后来年幼的陆一鸣看不下去了,包揽过了这项艰巨的任务,陆声的权力被剥夺,不仅工资卡要上交,甚至花一块钱都得低眉顺眼的和自家弟弟报告等待他大爷批准。

他现在这么会精打细算,陆一鸣功不可没。

因为从这位手里要出点钱,实在是太难了。

而且这小崽子眼神儿贼尖,他每次偷藏点私房钱都能被自家弟弟这双睿智大眼发现,最后全数上缴。

想到这里,陆声赶忙下意思摸了摸兜里那还热乎的五百万支票。

那可是他的卖身钱!绝不能被陆一鸣发现!

“说说吧,你到底要户口本干什么?”陆一鸣双手环胸,好整以暇地问道。

这次,他的口气温和了很多。

“好吧,我就实话实说了吧,我拿户口本去和人结婚,你必须给我,不给我我就不做人了。”陆声破罐子破摔,索性说了实话。

他现在命根子都系在程谨之身上了,这婚结不上,他认真地觉得自己还不如不要那五百万了,乖乖变狗。

这是生命不能承受之tong,陆一鸣这种毛都没长齐的家伙根本理解不了。

陆一鸣轻嗤一声,气笑了:“呵,结婚?你居然还有这觉悟?那你快去吧,赶紧结了婚走吧,省得你在家天天烦我。”

他顶着一头刚睡醒的小卷毛回了自己的卧室,在收藏各种证件的盒子里拿出户口本丢给陆声:“拿去吧,快去结婚吧。”

那一脸嘲讽的表情,和不信的小眼神,以及轻描淡写的语气,无一不在诉说着——你踏马是在逗我。

“那我真结婚去啦。”陆声扬了扬手里的户口本,试探道。

这年头咋回事?咋说个实话没人信了呢?

不想告诉你你非要问我,跟你坦诚你又不信。

你这人咋这么难伺候呢?

“哦,那你可千万别骗我,我等着喝你喜酒呢,到时候别忘了发请帖给我啊?”

陆一鸣摆了摆手,示意他批准了,陆声可以退下了。

很显然,这个听起来很扯淡的理由取悦到他了,陆声之前的遮遮掩掩刺激到了陆一鸣的反骨,干脆就看看他去作什么妖。

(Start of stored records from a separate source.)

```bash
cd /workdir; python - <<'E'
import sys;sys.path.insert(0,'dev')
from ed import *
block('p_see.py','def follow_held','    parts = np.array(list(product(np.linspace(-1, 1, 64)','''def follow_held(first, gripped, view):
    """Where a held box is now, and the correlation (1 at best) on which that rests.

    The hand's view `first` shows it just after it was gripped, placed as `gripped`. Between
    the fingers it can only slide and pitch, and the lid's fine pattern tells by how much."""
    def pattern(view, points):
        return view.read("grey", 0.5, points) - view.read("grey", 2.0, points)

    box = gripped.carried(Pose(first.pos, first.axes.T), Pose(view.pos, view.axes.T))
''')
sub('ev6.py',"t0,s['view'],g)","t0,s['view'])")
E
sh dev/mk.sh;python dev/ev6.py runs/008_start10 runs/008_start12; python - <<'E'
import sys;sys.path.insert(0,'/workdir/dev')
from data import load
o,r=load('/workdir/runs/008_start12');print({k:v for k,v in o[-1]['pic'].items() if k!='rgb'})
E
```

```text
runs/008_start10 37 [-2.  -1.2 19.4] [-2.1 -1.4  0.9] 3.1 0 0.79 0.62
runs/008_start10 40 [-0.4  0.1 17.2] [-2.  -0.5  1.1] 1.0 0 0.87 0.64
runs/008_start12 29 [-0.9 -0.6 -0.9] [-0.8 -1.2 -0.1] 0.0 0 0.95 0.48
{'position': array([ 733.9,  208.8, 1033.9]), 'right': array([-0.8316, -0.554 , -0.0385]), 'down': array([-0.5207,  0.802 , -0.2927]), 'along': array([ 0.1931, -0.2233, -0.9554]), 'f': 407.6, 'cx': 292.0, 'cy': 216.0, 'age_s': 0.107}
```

孩子,我跟你说,今天你放弃了这个阻止我的机会,你会后悔的。

你很快就会有一个gay gay 的、讨人厌的嫂子了。

你放我走了我就当你同意了,你以后可千万别后悔啊。

反……反正你已经批准了……

陆声不无心虚的自我安慰道。

他一脸纠结的拿着这意外顺利得来的户口本,最后一层障碍消失,再也没人能阻拦他走向自我毁灭的道路了。

他马上就要踏进坟墓里,被安排的明明白白的上路了。

陆声拿起桌子上已经没气的可乐,咕咚咕咚灌了大半,打了个饱嗝后,心中突然升起一股豪迈之气,扬着脖子冲回到卧室补眠的陆一鸣喊道:“洒家去也!”

这可乐,咋跟酒似的呢,喝多了上头啊。

已经闭上眼睛准备睡觉的陆一鸣:“”

糟心弟弟没搭理他,陆声默了一会,安静如鸡地捏着户口本走到玄关换鞋。